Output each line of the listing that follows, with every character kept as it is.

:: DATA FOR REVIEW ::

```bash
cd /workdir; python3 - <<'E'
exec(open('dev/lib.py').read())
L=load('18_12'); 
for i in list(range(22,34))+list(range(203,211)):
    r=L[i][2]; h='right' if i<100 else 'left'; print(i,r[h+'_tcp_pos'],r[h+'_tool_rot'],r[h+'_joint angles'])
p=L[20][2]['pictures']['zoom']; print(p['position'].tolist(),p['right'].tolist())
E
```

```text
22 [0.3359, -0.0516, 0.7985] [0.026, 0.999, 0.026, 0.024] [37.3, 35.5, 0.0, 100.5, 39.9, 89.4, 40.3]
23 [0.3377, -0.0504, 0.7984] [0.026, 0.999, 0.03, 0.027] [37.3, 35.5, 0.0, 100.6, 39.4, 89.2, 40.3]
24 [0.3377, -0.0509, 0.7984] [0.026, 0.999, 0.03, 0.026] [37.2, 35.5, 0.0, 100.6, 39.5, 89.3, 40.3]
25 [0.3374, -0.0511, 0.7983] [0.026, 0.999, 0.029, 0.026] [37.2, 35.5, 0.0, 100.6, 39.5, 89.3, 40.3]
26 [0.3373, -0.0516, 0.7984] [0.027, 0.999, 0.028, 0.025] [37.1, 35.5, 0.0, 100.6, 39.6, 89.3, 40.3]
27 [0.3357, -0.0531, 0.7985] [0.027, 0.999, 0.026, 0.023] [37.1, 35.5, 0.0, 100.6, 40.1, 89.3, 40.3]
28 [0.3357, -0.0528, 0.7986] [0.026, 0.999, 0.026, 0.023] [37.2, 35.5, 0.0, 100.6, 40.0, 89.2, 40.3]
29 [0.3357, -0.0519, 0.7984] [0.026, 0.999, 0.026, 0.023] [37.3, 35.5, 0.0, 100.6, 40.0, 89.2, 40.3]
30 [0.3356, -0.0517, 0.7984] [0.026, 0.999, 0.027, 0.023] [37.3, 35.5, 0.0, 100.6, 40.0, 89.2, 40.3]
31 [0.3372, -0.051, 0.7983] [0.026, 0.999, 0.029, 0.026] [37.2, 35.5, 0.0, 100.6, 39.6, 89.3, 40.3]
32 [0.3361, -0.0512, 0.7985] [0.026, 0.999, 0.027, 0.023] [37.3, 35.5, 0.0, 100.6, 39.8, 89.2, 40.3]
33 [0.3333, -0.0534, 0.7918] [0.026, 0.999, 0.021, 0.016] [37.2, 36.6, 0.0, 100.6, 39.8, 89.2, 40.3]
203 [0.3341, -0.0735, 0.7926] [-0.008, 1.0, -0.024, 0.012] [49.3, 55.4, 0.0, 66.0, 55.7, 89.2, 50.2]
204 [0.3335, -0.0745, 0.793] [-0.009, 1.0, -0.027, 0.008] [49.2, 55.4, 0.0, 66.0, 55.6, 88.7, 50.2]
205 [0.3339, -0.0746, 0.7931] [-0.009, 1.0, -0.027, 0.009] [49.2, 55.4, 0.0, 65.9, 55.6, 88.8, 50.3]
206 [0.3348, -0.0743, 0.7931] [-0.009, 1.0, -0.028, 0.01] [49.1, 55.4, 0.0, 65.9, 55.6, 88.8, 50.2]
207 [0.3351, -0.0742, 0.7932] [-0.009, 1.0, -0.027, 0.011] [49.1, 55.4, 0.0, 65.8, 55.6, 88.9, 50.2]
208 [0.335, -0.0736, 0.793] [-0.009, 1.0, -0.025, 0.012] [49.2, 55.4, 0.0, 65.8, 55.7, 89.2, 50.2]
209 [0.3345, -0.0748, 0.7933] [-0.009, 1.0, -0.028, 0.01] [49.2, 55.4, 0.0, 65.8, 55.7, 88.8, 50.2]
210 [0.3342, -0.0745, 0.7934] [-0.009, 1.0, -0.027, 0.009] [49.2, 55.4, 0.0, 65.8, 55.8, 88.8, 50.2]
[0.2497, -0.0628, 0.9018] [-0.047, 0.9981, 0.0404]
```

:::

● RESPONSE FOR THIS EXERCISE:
```bash
cd /workdir; python3 - <<'E'
exec(open('dev/lib.py').read())
L=load('18_12'); 
for i in list(range(22,34))+list(range(203,211)):
    r=L[i][2]; h='right' if i<100 else 'left'; print(i,r[h+'_tcp_pos'],r[h+'_tool_rot'],r[h+'_joint angles'])
p=L[20][2]['pictures']['zoom']; print(p['position'].tolist(),p['right'].tolist())
E
```

```text
22 [0.3359, -0.0516, 0.7985] [0.026, 0.999, 0.026, 0.024] [37.3, 35.5, 0.0, 100.5, 39.9, 89.4, 40.3]
23 [0.3377, -0.0504, 0.7984] [0.026, 0.999, 0.03, 0.027] [37.3, 35.5, 0.0, 100.6, 39.4, 89.2, 40.3]
24 [0.3377, -0.0509, 0.7984] [0.026, 0.999, 0.03, 0.026] [37.2, 35.5, 0.0, 100.6, 39.5, 89.3, 40.3]
25 [0.3374, -0.0511, 0.7983] [0.026, 0.999, 0.029, 0.026] [37.2, 35.5, 0.0, 100.6, 39.5, 89.3, 40.3]
26 [0.3373, -0.0516, 0.7984] [0.027, 0.999, 0.028, 0.025] [37.1, 35.5, 0.0, 100.6, 39.6, 89.3, 40.3]
27 [0.3357, -0.0531, 0.7985] [0.027, 0.999, 0.026, 0.023] [37.1, 35.5, 0.0, 100.6, 40.1, 89.3, 40.3]
28 [0.3357, -0.0528, 0.7986] [0.026, 0.999, 0.026, 0.023] [37.2, 35.5, 0.0, 100.6, 40.0, 89.2, 40.3]
29 [0.3357, -0.0519, 0.7984] [0.026, 0.999, 0.026, 0.023] [37.3, 35.5, 0.0, 100.6, 40.0, 89.2, 40.3]
30 [0.3356, -0.0517, 0.7984] [0.026, 0.999, 0.027, 0.023] [37.3, 35.5, 0.0, 100.6, 40.0, 89.2, 40.3]
31 [0.3372, -0.051, 0.7983] [0.026, 0.999, 0.029, 0.026] [37.2, 35.5, 0.0, 100.6, 39.6, 89.3, 40.3]
32 [0.3361, -0.0512, 0.7985] [0.026, 0.999, 0.027, 0.023] [37.3, 35.5, 0.0, 100.6, 39.8, 89.2, 40.3]
33 [0.3333, -0.0534, 0.7918] [0.026, 0.999, 0.021, 0.016] [37.2, 36.6, 0.0, 100.6, 39.8, 89.2, 40.3]
203 [0.3341, -0.0735, 0.7926] [-0.008, 1.0, -0.024, 0.012] [49.3, 55.4, 0.0, 66.0, 55.7, 89.2, 50.2]
204 [0.3335, -0.0745, 0.793] [-0.009, 1.0, -0.027, 0.008] [49.2, 55.4, 0.0, 66.0, 55.6, 88.7, 50.2]
205 [0.3339, -0.0746, 0.7931] [-0.009, 1.0, -0.027, 0.009] [49.2, 55.4, 0.0, 65.9, 55.6, 88.8, 50.3]
206 [0.3348, -0.0743, 0.7931] [-0.009, 1.0, -0.028, 0.01] [49.1, 55.4, 0.0, 65.9, 55.6, 88.8, 50.2]
207 [0.3351, -0.0742, 0.7932] [-0.009, 1.0, -0.027, 0.011] [49.1, 55.4, 0.0, 65.8, 55.6, 88.9, 50.2]
208 [0.335, -0.0736, 0.793] [-0.009, 1.0, -0.025, 0.012] [49.2, 55.4, 0.0, 65.8, 55.7, 89.2, 50.2]
209 [0.3345, -0.0748, 0.7933] [-0.009, 1.0, -0.028, 0.01] [49.2, 55.4, 0.0, 65.8, 55.7, 88.8, 50.2]
210 [0.3342, -0.0745, 0.7934] [-0.009, 1.0, -0.027, 0.009] [49.2, 55.4, 0.0, 65.8, 55.8, 88.8, 50.2]
[0.2497, -0.0628, 0.9018] [-0.047, 0.9981, 0.0404]
```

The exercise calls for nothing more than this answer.